The product rule is a fundamental concept in calculus used to find the derivative of the product of two functions. In our problem, we have the function components as \(u = 1-2x\) and \(v = x+1\). The product rule states that the derivative of a product \(uv\) is given by:

• \((uv)' = u'v + uv'\)

We first need to compute the derivatives of \(u\) and \(v\):

• \(u' = -2\)
• \(v' = 1\)

Applying the product rule gives us the derivative of our expression:

• \(f'(x) = 5((-2)(x+1) + (1-2x)(1))\)

Simplifying these terms helps in finding the desired critical points, making it easier to work with the function.

In calculus, the derivative represents the rate of change of a function with respect to a variable.
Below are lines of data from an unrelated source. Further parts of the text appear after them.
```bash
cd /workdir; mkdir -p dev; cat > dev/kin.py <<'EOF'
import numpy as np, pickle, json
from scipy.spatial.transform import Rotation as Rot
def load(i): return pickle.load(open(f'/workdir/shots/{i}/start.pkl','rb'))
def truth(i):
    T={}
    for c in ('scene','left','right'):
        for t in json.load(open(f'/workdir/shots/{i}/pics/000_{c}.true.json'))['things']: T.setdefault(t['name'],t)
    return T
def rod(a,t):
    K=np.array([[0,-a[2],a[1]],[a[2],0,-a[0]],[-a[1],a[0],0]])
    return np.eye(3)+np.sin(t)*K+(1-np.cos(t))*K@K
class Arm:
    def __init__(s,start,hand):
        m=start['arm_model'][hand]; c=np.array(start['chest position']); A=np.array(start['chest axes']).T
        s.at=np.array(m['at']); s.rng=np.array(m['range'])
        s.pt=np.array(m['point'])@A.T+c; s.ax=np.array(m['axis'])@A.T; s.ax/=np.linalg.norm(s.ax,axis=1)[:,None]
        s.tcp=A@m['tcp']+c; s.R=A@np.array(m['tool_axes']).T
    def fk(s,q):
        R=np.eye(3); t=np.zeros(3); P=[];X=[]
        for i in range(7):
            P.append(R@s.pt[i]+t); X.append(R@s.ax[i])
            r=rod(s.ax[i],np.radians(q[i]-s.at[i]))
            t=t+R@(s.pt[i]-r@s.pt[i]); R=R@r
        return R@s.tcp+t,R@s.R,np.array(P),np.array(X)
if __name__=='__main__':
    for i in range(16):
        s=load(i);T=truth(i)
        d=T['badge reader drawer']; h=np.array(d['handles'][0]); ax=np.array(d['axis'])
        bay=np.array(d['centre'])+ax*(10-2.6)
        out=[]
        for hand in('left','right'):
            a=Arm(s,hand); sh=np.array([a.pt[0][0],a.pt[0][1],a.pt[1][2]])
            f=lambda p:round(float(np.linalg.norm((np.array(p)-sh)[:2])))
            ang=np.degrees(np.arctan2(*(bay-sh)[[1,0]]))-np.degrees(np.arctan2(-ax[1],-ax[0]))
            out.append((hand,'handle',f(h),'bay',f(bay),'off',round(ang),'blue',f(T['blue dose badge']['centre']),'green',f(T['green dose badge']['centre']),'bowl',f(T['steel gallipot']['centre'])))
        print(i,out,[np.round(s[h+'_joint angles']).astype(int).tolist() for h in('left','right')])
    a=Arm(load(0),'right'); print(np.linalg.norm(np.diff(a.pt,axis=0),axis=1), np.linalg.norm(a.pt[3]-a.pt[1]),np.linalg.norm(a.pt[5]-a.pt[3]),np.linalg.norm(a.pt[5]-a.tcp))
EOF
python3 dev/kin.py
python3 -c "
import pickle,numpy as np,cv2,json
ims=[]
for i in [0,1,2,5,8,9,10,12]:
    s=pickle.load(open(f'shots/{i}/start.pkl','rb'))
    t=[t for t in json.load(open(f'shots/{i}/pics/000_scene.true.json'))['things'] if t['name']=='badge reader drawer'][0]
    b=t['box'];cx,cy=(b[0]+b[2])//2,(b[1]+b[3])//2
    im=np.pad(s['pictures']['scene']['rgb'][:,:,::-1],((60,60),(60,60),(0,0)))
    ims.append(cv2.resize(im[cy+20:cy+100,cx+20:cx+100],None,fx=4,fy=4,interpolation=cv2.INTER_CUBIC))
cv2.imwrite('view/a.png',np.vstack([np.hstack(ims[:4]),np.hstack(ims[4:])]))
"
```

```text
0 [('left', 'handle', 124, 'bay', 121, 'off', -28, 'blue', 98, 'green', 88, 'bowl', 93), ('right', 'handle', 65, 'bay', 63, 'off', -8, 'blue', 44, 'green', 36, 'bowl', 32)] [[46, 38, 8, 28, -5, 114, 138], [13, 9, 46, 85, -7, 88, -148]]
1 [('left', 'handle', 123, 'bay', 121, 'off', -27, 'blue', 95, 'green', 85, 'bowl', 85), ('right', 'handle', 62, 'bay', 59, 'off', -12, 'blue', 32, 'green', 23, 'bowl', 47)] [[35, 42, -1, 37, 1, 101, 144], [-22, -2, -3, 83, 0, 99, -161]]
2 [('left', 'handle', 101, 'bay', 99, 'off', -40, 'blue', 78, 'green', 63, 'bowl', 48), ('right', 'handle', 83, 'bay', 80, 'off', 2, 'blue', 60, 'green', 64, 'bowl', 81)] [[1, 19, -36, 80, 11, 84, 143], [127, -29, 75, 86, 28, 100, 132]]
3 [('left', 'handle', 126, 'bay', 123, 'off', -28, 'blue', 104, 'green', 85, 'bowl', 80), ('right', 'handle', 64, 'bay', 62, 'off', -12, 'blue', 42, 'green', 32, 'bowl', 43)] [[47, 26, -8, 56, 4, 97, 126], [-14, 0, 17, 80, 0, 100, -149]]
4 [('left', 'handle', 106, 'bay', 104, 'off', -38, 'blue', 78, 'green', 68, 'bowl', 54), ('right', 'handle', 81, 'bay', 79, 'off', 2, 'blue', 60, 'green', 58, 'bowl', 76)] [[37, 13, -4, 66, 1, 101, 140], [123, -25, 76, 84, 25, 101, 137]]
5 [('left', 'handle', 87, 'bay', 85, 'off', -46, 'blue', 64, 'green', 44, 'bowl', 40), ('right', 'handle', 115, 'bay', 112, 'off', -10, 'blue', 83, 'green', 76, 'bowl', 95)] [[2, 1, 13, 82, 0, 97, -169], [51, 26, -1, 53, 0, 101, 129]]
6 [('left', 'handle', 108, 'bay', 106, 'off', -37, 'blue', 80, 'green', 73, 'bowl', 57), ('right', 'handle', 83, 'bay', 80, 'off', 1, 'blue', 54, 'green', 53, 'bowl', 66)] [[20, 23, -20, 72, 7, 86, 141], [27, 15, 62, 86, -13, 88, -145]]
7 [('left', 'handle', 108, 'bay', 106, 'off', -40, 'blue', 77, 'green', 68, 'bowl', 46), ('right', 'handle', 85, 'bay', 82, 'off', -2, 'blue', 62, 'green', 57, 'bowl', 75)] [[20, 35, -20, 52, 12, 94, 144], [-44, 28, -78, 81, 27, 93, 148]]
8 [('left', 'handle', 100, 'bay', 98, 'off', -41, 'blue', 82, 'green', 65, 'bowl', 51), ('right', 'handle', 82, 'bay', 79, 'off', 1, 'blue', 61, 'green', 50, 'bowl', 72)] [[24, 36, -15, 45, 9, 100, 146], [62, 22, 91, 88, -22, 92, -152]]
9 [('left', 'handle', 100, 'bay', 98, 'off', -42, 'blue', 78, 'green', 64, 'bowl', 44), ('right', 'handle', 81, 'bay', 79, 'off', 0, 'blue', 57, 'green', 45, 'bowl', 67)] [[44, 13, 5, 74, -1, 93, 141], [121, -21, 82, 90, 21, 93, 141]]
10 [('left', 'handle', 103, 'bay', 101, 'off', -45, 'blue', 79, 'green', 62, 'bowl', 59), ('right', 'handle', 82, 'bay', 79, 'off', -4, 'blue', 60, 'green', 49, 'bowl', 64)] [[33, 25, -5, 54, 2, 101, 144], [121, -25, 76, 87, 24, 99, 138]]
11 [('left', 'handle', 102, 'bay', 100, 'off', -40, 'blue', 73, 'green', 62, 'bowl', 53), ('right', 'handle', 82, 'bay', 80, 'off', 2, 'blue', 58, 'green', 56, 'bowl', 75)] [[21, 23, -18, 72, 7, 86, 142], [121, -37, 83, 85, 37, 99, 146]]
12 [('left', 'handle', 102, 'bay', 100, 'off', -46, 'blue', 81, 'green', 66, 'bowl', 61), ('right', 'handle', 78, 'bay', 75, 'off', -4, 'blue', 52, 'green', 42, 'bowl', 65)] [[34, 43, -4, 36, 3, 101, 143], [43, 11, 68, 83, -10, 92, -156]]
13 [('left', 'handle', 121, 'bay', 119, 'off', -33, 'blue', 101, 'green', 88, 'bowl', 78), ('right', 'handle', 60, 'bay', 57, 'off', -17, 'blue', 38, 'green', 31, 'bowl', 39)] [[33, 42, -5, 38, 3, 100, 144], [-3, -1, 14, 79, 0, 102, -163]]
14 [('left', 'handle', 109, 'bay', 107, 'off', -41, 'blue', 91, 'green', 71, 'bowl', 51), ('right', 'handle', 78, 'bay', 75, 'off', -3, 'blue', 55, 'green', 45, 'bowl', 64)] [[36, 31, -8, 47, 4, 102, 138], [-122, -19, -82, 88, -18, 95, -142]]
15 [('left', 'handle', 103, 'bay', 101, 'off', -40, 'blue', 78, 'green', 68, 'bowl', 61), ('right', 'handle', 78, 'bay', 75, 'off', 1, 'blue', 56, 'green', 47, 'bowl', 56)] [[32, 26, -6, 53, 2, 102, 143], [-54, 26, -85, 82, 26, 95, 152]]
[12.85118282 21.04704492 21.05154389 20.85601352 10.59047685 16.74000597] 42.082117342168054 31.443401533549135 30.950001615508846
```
A derivative provides the slope of the tangent line to the curve of a function at any given point. In our exercise, differentiating the function

• \(f(x) = 5(1-2x)(x+1) - 3\)

requires using the product rule, which was done in the previous step.
After applying the product rule and simplifying, we obtained the derivative:

• \(f'(x) = -20x - 5\)

This function represents the slope of the tangent at any point \(x\). Evaluating \(f'(0)\) gives us the slope at \(x=0\), which determines how steep or flat the tangent at that specific point is.

The tangent line is a straight line that touches a curve at a single point without crossing it, providing an instantaneous rate of change at that point. In practical terms, it approximates the curve near the point of tangency.
To find the equation of the tangent line, we need its slope and a point it passes through. From our derivative:

• \(f'(0) = -5\)

This \(-5\) tells us the slope of the tangent line at the point where \(x=0\).
Next, we find the specific point by evaluating the function at \(x=0\), \(f(0) = 2\), giving the point \((0,2)\).

• The tangent line equation in the slope-intercept form is: \(y = -5x + 2\), using point-slope form for calculation.

The normal line is perpendicular to the tangent line at the point of tangency on a curve. The slope of the normal line is the negative reciprocal of the tangent line's slope.
Since we found the slope of the tangent line to be \(-5\), the slope \(m_{\text{normal}}\) of the normal line is:

• \(m_{\text{normal}} = \frac{1}{5}\)

The normal line also passes through the same point as the tangent line, which we found to be \((0, 2)\).
Using the point-slope formula, we derive the normal line equation:

• \(y - 2 = \frac{1}{5}(x - 0)\)
• Thus, in slope-intercept form, it becomes: \(y = \frac{1}{5}x + 2\)

With these calculations, we've successfully identified the normal line that maintains a 90-degree angle to the tangent at the point of interest.